The decisions of the Supreme Court further lay down that there is a presumption in favour of the constitutionality of an enactment and the burden is upon the person challenging the validity to show that there has been a clear violation of the constitutional guarantee, and that a presumption must be made that the Legislature understands and correctly appreciates the needs of its own people and that its laws are directed to problems made manifest by experience and its discriminations are based on adequate grounds.

The amendments made in Section 23 no doubt apply only to the Bhopal area which, according to the definition given in the amending Act means an area comprised within the municipal limits of Bhopal town and the area extending up to ten miles beyond such limits. The lands situated in other parts of the State are not governed by the amendments. Thus land located in Bhopal area if and when acquired is subjected to a different treatment so far as payment of compensation is concerned.

In support o this difference, it has been averred in the return filed by the State that in that reorganisation of the States, which was a political exigency, the fixation of the Capital at Bhopal was 'an accident' not due to any economic or industrial reasons; that when it was decided to locate the Capital of the State in the underdeveloped town, there was heavy speculation in land prices; and that, therefore, these artificially inflated prices could not be taken as a proper basis for fixing the real market-value of the property.

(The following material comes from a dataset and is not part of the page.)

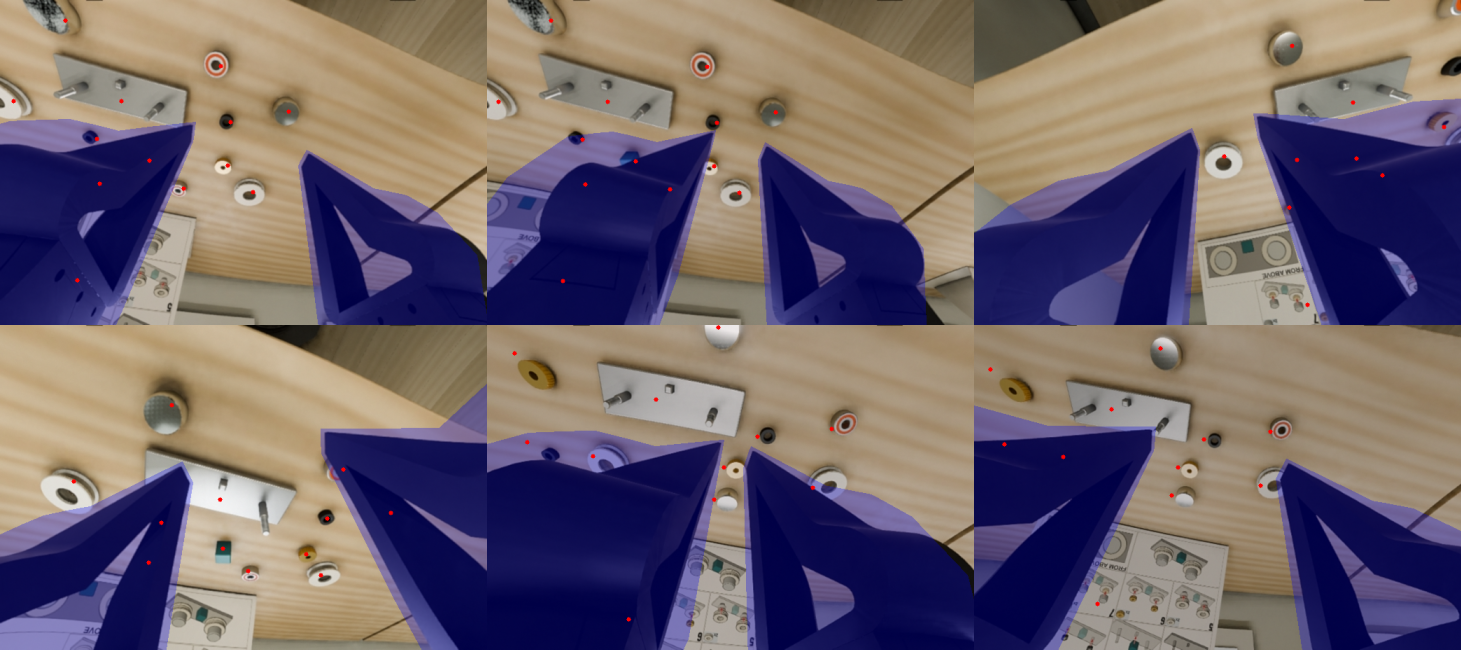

The amendments themselves indicate that it was because of the location of the capital at Bhopal that they had to be made. Now, it cannot be denied that whenever, a capital or a big industry is located in a town or even in a city, land values are suddenly pushed up by prospective sellers and the increase in them during the interregnum between the date when it is known that the town will become more important and the date of acquisition of land may not represent its real value.

The prospect of acquisition of vast areas of private lands in connection with a capital or industrial project in town always gives rise to speculative dealings in lands in the town. When such speculative dealings occur it is not unreasonable and improper to compute the market-value of the Land with reference to a date proximate to the date of acquisition so as to exclude speculative rise in determining the market value of the land.

On the material on record, it is impossible for us to hold that in this case there has been a discrimination in the matter of compensation between land acquired in Bhopal area and other areas in the State. The classification between land in Bhopal area and other parts of the State is with reason and reasonable, and is for the purpose of enabling the State to acquire land at a reasonable price in Bhopal for the construction of the Capital. In our view, the amendments are not hit by Article 14 of the Constitution.

6. For all these reasons, our conclusion is that,the Land Acquisition (Madhya Pradesh Amendment) Act, 1959, (Act No. 5 of 1959), is a valid piece oflegislation and that this petition must be dismissed.The petition is accordingly dismissed with costs.Counsel's fee is fixed at Rs. 150/-. The outstandingamount of security deposit, after deduction of costs,shall be refunded to the petitioner.